Sunday, June 18, 2006

still here

Hi Guys,

I am still hanging in there, but by a thread I think. Last night my hope revisited when I had a wave of nausea thinking about what to cook for dinner. I then promptly fell asleep and snored for like 3 hours. I went to bed telling my stomach that if you are still in there little one, please fight, please hang on - I can't do this by myself.

Then I woke up today and I feel normal - human - non-pregnant. My bbs are smaller - definately smaller.

I have no cramping, no bleeding, no nothing. I just feel as I used to feel.

It is hard to hang on to hope when you see everything beginning to reverse.

I am going to call monash tomorrow and ask for another HCG level check on Tuesday - that will be a whole week after the last one and should give me a good indication if we are progressing or sliding backwards.

I cannot believe this is happening again. I am numb.
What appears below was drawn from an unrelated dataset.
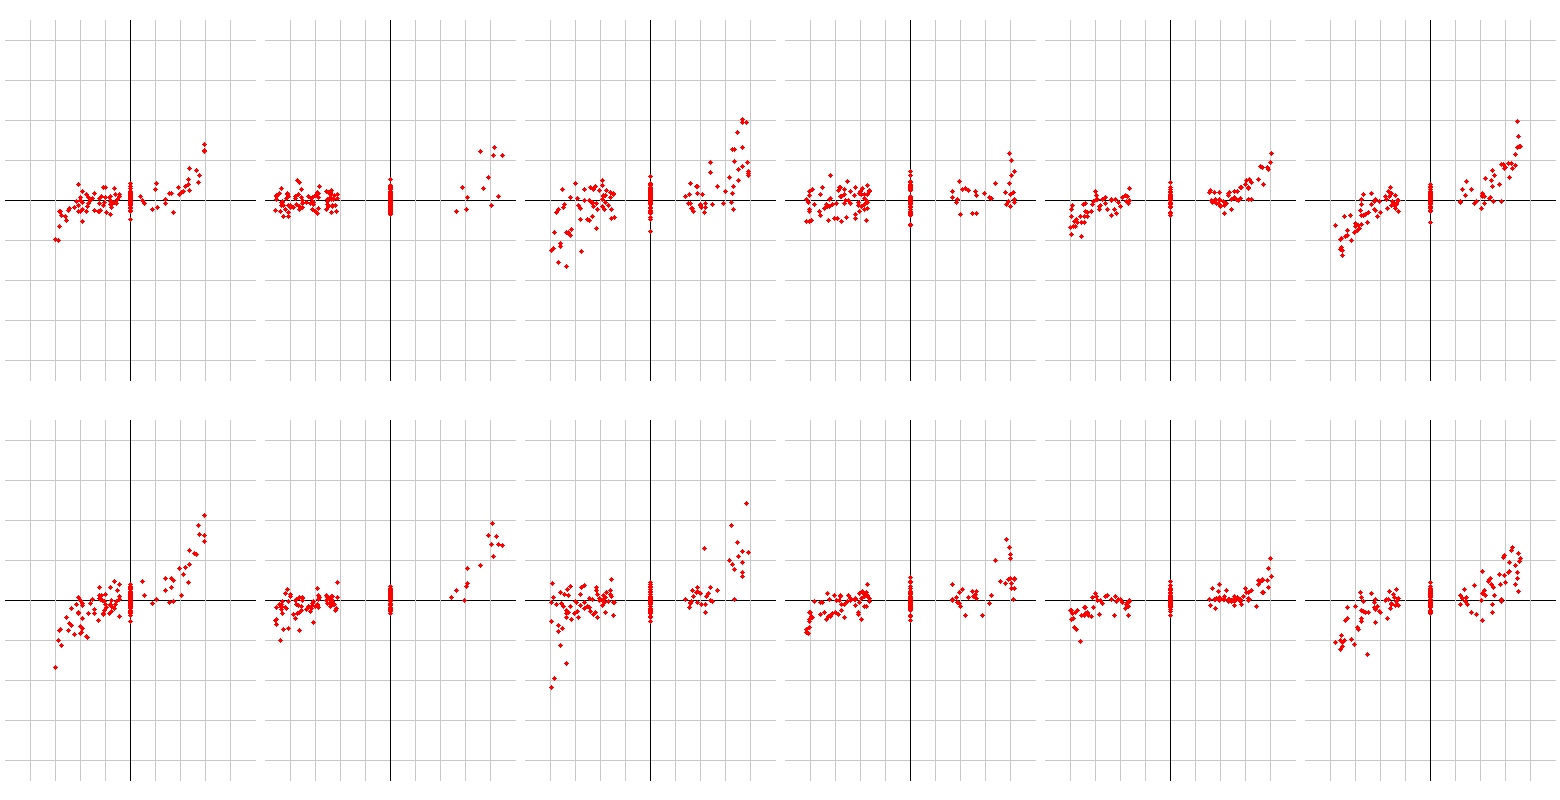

Thank you for holding me up. I think when this really hits me I am going to fall big time. At the moment I am just on automatic. I think I can type this so matter-of-factly for that very reason. I really do not want to fall again. It is very hard getting back up.

8 Comments:

At 8:21 am, Anonymous Anonymous said...

Just happened here by blog surfing today.... Sorry to read about all your trials and tribulations. I have a very dear friend of mine who has also been trying for almost two years now. I can't imagine the roller coaster of emotions. Just know that someone in Florida is thinking of you. Hang in there.

 
At 8:24 am, Anonymous Anonymous said...

I hadn't been by in a few days, so I didn't know what was going on. Please don't give up ALL hope until you know for sure. I'm so sorry that you're going through this uncertainty right now. I'm thinking about you.

 
At 9:08 pm, Blogger Betty said...

Bugsy what an awful time this is for you. Hang in there lovie, we are all here to support you. I'm hoping, hoping, hoping that everything will be fine.

 
At 9:20 pm, Blogger Thalia said...

Bugsy I'm so sorry you're having to go through this. I do hope that it all turns out ok, but I know how you're feeling right now. Try to hang in there. Can you get in for a scan later this week, too? I'm not sure why they're making you wait 2 weeks.

 
At 6:46 am, Blogger Eggs Akimbo said...

Just keep telling us how you feel so we can support you. Love to you Bugsy.

 
At 11:10 am, Blogger K|nneret said...

Oh Bugsy, how awful for you. I am so sorry that this keeps happening to you and your husband. Please know you are in my thoughts and I am hoping against hope for good news. *hugs* and much peace to you.

 
At 12:16 pm, Blogger A New Soul said...

Bugsy,
SO sorry to hear that you're in this state of waiting and worry. My prayers are with you. Be hopeful.

 
At 1:09 pm, Blogger Anita said...

So sorry you are going through the 'unknown' period. It sucks...big time!!!

You are in my prayers.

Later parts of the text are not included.